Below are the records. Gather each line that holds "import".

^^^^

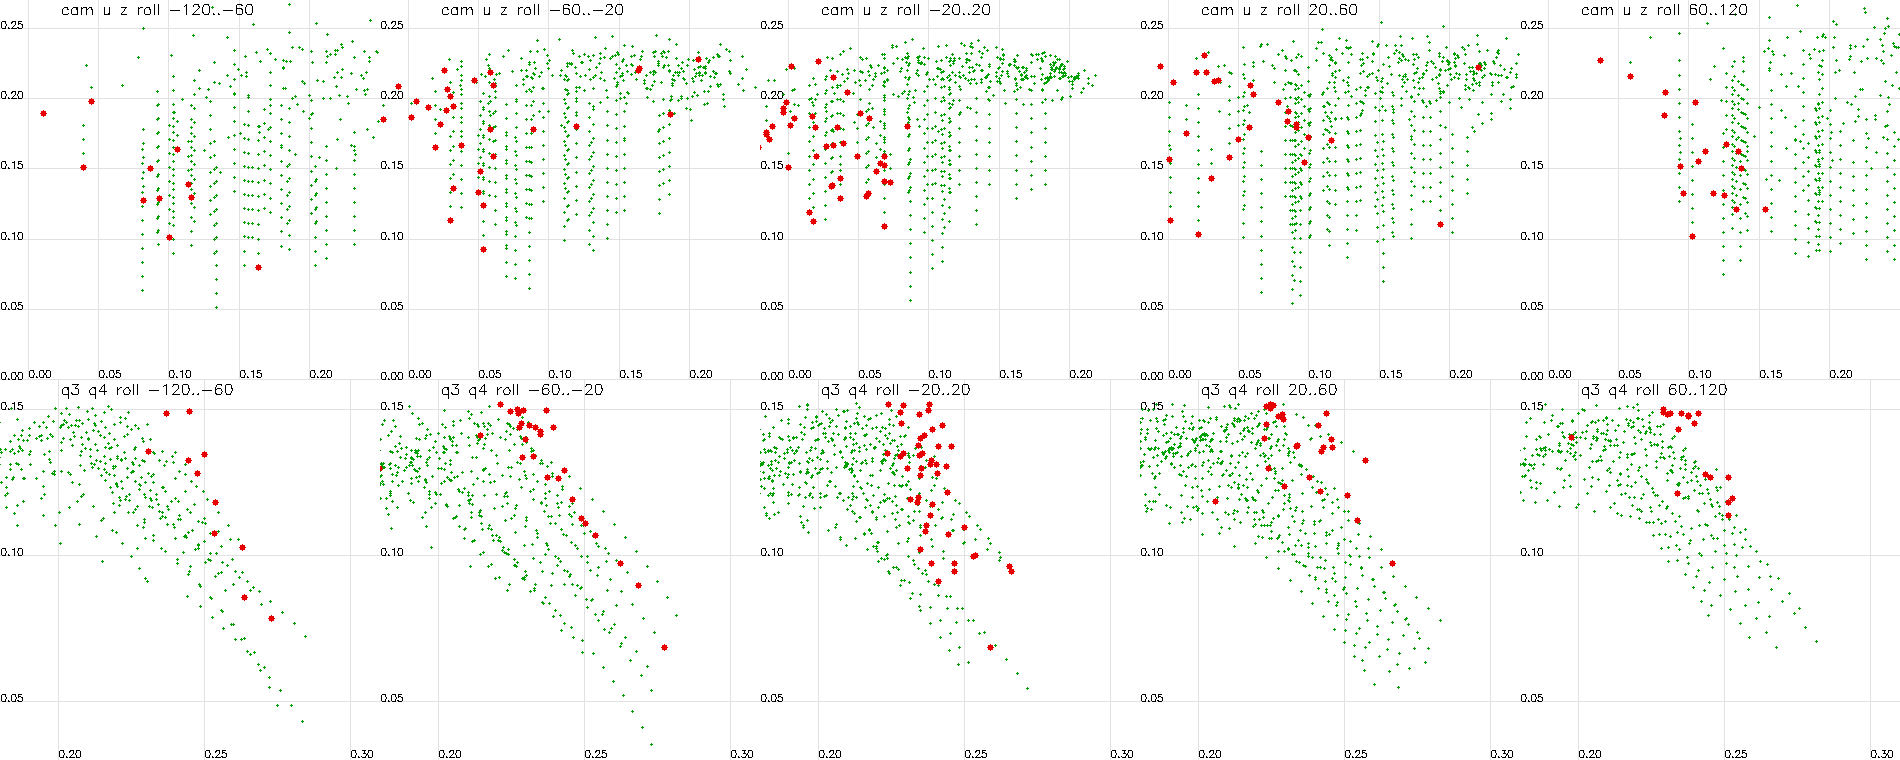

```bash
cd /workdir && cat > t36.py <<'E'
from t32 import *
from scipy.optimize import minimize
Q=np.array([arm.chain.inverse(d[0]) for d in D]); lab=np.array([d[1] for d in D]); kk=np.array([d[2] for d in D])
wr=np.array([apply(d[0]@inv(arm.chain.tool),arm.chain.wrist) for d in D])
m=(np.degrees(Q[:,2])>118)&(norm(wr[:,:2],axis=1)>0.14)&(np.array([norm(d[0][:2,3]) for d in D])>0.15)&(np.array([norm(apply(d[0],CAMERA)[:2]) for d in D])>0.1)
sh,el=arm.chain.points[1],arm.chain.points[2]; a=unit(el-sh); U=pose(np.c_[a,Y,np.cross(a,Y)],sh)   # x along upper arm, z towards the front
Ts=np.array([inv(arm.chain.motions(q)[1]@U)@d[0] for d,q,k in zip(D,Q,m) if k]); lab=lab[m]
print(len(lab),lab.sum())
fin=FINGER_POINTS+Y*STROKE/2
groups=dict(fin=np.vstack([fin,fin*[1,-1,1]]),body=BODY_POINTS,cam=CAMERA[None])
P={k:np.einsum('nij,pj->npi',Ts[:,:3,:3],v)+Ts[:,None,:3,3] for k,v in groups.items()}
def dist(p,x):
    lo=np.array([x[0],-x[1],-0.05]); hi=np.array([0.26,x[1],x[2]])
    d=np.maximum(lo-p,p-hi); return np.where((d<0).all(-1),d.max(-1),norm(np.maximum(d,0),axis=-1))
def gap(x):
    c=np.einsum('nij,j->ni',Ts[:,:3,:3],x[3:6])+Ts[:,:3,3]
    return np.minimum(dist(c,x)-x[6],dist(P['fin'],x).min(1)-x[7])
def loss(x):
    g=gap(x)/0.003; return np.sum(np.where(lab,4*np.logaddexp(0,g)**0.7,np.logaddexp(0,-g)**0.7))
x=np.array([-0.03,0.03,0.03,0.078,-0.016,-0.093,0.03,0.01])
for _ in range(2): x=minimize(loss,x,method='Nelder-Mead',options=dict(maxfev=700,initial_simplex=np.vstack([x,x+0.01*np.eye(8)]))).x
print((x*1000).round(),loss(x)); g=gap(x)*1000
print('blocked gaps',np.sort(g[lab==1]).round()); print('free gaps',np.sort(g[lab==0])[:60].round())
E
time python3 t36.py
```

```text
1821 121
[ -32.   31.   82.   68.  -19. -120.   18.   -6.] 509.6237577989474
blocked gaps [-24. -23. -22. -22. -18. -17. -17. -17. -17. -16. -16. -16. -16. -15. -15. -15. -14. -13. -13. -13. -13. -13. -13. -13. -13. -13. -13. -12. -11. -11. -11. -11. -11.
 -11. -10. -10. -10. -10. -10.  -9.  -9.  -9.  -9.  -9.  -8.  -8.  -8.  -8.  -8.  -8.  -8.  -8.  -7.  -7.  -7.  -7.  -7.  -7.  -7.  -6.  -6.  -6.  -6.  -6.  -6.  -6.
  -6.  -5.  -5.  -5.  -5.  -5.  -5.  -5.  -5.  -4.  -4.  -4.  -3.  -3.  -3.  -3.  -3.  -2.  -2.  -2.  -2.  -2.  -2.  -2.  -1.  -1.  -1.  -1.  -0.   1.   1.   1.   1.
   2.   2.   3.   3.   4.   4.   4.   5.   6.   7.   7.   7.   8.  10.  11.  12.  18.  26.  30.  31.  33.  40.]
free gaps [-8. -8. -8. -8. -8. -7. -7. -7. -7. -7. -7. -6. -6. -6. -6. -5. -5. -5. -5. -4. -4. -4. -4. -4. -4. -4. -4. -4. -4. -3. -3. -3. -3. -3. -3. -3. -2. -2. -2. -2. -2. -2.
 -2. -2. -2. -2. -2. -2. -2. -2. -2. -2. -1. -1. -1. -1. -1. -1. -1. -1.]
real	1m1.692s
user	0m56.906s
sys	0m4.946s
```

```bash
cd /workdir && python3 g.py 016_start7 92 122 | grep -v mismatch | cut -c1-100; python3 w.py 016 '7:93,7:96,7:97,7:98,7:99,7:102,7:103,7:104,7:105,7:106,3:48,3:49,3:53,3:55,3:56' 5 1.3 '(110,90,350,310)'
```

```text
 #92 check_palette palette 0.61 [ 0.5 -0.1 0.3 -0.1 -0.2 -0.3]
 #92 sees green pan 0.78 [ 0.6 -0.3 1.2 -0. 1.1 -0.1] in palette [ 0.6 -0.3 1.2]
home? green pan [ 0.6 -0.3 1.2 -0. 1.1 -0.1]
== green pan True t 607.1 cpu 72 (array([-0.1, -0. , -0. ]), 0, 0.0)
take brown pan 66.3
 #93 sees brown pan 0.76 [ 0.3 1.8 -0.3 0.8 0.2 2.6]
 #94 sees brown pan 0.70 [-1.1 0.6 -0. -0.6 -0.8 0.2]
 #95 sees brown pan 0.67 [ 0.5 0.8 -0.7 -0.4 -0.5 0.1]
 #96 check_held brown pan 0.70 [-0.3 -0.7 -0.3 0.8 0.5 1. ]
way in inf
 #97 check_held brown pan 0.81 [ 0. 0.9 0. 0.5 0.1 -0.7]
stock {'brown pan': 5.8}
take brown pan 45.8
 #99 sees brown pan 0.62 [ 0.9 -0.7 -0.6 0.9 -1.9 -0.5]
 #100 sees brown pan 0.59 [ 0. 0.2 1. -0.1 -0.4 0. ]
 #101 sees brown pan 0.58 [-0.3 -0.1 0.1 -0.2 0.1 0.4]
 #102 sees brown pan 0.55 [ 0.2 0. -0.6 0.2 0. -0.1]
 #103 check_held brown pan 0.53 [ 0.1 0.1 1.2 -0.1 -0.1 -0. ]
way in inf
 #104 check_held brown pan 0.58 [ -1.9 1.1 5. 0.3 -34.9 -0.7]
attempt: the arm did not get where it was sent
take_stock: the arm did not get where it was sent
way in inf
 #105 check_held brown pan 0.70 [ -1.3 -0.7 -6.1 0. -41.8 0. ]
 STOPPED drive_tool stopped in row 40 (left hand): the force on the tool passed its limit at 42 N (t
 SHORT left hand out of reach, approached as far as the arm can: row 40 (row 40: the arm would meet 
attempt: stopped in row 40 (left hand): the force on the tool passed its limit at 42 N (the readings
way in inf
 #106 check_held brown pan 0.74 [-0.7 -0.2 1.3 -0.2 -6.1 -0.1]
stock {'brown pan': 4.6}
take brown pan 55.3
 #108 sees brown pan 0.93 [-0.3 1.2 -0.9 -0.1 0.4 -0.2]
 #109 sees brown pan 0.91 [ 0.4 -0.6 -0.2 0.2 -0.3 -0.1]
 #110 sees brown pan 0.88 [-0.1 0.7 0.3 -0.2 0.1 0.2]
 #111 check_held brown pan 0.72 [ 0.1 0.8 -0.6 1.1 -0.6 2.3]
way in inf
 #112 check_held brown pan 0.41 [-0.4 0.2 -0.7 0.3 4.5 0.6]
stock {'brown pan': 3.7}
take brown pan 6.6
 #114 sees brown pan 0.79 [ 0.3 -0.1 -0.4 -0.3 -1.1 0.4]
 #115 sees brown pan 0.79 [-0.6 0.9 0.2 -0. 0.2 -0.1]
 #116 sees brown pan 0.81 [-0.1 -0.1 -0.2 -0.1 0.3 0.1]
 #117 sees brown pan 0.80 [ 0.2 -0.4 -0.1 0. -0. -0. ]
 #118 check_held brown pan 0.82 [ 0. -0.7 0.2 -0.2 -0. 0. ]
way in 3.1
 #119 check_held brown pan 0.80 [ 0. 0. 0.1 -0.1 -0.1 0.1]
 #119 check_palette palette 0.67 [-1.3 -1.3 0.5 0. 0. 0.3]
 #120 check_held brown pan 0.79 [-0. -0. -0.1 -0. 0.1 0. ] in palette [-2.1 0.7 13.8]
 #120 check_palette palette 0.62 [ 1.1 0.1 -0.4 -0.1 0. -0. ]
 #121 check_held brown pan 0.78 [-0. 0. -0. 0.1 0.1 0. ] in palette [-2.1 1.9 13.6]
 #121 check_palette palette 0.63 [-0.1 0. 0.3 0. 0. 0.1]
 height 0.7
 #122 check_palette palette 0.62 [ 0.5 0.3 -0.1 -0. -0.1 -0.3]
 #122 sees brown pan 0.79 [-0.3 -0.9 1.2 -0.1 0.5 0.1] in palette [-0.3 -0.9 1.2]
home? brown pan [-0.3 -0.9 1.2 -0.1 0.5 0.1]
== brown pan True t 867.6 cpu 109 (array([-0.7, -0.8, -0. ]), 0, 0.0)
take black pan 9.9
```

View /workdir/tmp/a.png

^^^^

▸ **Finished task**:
from t32 import *
from scipy.optimize import minimize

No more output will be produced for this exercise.